Turkey renews its project to build a canal between the Black Sea and the Mediterranean Sea
The Turkish government on Saturday announced its intention to move forward with construction of a controversial new navigation channel connecting the Black Sea to the Mediterranean Sea, intended to ease the pressure on the existing Bosphorus.
The plan comes just three months after retailers and consumers around the world gained a new appreciation for the delicate balance of global logistics flows when Evergreen Marine’s “Ever Given” container ship got stuck laterally in the Suez Canal, pushing freight backwards for weeks.
Turkey’s new channel would also accommodate cargo ships sailing in the Eastern Mediterranean, although it would affect traffic going to ports far north of Egypt, located in countries like Bulgaria, Romania, Ukraine. , Russia, Georgia and Turkey.
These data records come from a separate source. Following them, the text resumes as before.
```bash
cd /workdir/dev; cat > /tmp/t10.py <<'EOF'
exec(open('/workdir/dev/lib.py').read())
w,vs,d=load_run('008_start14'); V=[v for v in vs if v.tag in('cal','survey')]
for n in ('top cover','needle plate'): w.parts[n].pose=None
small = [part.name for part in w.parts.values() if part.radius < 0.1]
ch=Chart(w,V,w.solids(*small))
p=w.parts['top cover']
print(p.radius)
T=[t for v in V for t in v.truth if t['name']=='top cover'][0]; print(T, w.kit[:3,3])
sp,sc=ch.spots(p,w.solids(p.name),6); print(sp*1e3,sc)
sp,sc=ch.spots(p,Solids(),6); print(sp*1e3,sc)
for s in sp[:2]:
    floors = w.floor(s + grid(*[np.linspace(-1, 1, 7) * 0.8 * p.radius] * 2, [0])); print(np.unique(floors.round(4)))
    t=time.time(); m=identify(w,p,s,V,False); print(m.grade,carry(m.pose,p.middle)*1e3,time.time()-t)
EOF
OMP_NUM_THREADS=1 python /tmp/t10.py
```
Currently, ships departing from these locations must cross the 19-mile Bosphorus Strait located in Istanbul, Turkey, where overcrowding often forces ships to anchor and wait their turn.
In comparison, the Istanbul Canal would stretch for 28 miles, although about a third of that distance would cross existing natural waterways. Turkish officials say the huge public works project would be self-financing through fees charged to ships using the new route. “With the canal, Turkey will be among the main logistics powers in the world. 500,000 people will be employed and an economic contribution of 28 billion dollars will be made. Turkey will become a leader in global maritime trade”, Adil Karaismailoğlu, Turkish Minister of Transport and Infrastructure, said in a statement.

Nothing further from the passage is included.